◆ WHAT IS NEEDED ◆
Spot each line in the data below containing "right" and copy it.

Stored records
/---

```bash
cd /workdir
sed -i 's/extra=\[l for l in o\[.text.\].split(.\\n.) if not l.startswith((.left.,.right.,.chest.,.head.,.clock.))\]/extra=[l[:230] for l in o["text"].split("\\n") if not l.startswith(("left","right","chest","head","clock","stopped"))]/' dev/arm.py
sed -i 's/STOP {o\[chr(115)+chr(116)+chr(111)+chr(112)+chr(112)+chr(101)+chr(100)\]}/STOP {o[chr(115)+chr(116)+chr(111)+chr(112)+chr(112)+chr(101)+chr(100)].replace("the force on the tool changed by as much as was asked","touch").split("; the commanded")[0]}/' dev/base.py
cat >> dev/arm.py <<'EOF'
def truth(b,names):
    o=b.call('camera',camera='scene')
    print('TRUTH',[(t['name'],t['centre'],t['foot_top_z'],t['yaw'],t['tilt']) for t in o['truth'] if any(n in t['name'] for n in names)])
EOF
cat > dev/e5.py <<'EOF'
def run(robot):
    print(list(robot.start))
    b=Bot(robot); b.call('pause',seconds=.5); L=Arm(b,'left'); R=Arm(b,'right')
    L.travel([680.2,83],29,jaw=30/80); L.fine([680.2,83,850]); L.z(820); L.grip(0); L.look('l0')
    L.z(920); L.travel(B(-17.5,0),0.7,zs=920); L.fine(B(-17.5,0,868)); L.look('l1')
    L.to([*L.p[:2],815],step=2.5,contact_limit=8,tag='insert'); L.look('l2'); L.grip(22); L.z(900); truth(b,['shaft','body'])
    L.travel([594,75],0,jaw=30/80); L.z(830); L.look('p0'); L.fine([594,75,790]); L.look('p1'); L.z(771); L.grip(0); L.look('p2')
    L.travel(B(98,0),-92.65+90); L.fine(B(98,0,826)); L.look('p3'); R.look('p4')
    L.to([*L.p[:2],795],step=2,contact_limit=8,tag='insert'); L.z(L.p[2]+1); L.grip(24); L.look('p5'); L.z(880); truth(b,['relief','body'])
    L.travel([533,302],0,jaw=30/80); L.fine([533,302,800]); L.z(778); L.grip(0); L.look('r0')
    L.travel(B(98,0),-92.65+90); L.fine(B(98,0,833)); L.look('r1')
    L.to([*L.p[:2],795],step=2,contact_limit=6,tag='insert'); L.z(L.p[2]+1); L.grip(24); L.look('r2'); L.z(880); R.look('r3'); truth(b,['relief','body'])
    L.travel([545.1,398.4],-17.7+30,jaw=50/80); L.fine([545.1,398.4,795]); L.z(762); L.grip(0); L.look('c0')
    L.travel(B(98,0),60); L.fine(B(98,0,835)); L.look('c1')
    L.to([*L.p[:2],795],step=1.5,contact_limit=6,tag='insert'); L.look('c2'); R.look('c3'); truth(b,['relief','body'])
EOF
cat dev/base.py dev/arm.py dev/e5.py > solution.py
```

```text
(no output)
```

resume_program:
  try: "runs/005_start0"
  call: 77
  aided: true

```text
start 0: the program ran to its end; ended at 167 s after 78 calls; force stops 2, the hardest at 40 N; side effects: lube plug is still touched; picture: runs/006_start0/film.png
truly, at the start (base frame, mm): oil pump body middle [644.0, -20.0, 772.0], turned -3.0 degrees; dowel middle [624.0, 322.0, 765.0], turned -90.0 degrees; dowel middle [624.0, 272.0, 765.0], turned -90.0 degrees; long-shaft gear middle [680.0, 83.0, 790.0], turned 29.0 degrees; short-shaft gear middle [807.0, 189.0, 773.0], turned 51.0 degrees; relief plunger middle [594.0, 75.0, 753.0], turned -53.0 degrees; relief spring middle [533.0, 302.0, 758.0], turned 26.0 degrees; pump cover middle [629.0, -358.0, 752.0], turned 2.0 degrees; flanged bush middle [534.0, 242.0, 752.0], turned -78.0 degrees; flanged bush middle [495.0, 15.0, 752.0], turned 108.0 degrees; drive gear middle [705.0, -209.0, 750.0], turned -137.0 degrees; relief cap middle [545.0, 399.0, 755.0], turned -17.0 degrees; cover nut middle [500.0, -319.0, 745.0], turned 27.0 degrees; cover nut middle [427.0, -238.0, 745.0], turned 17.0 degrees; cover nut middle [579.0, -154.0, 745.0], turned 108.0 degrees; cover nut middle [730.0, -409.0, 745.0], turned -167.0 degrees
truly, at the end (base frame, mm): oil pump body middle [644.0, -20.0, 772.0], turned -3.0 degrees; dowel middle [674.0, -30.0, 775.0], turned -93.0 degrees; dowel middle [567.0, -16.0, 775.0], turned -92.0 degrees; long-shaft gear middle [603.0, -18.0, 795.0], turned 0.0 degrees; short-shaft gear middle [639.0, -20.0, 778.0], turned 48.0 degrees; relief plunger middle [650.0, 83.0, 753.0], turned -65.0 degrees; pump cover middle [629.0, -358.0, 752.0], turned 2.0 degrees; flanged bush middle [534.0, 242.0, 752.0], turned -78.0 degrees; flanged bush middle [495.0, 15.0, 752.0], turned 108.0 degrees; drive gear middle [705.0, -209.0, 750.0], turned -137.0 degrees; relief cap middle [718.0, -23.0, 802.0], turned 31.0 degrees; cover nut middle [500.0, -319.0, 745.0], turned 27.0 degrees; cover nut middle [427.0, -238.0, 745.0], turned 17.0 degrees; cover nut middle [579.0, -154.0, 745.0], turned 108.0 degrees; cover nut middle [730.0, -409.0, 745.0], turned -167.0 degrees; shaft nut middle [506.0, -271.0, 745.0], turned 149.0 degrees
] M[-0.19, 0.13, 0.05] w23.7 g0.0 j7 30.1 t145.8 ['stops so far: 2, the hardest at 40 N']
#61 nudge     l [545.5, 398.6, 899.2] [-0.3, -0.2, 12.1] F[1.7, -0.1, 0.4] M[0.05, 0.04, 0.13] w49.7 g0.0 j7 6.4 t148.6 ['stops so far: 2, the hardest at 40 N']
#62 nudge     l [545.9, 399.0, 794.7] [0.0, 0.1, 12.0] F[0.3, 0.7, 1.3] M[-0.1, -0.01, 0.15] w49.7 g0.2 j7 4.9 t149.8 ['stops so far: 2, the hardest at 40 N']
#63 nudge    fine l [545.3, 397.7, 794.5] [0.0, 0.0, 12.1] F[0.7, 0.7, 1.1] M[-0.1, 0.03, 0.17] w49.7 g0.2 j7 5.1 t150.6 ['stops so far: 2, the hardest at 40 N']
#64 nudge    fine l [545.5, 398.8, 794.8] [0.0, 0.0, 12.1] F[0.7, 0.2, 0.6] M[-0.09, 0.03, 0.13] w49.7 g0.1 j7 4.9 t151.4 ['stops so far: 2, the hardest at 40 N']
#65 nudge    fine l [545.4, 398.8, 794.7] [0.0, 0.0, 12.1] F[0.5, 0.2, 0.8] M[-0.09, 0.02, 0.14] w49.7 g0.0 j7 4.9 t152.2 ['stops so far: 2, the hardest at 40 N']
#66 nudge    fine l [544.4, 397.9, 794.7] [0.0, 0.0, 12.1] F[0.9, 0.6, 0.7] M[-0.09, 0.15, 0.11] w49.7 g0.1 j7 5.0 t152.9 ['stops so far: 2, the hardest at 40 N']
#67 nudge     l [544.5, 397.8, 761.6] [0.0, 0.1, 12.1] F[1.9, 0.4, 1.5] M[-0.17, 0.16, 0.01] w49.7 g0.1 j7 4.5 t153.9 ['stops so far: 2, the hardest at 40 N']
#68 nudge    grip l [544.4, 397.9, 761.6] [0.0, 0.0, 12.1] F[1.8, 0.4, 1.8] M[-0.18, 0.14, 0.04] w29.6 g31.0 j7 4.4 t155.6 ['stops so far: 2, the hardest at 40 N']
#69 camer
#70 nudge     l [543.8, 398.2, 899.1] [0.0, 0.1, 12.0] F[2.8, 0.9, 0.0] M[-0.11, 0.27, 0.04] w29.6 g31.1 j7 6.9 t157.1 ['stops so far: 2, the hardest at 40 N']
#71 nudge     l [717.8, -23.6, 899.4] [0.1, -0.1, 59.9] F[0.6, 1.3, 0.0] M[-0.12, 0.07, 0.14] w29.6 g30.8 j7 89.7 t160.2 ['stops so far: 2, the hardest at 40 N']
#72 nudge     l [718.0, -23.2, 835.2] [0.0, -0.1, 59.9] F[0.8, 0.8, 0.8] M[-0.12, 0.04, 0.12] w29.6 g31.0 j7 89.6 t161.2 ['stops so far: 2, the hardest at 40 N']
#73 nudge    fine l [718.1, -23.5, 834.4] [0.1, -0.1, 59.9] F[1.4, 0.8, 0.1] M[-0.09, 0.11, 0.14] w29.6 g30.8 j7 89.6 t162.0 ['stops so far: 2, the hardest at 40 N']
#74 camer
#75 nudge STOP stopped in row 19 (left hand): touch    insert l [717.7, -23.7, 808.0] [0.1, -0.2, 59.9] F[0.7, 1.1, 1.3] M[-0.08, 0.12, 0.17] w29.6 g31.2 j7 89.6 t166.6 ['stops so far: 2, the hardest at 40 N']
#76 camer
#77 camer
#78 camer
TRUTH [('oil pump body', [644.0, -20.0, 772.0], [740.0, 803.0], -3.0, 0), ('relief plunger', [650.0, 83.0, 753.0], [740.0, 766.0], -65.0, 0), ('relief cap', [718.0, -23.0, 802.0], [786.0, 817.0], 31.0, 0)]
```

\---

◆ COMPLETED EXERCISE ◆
sed -i 's/extra=\[l for l in o\[.text.\].split(.\\n.) if not l.startswith((.left.,.right.,.chest.,.head.,.clock.))\]/extra=[l[:230] for l in o["text"].split("\\n") if not l.startswith(("left","right","chest","head","clock","stopped"))]/' dev/arm.py
    b=Bot(robot); b.call('pause',seconds=.5); L=Arm(b,'left'); R=Arm(b,'right')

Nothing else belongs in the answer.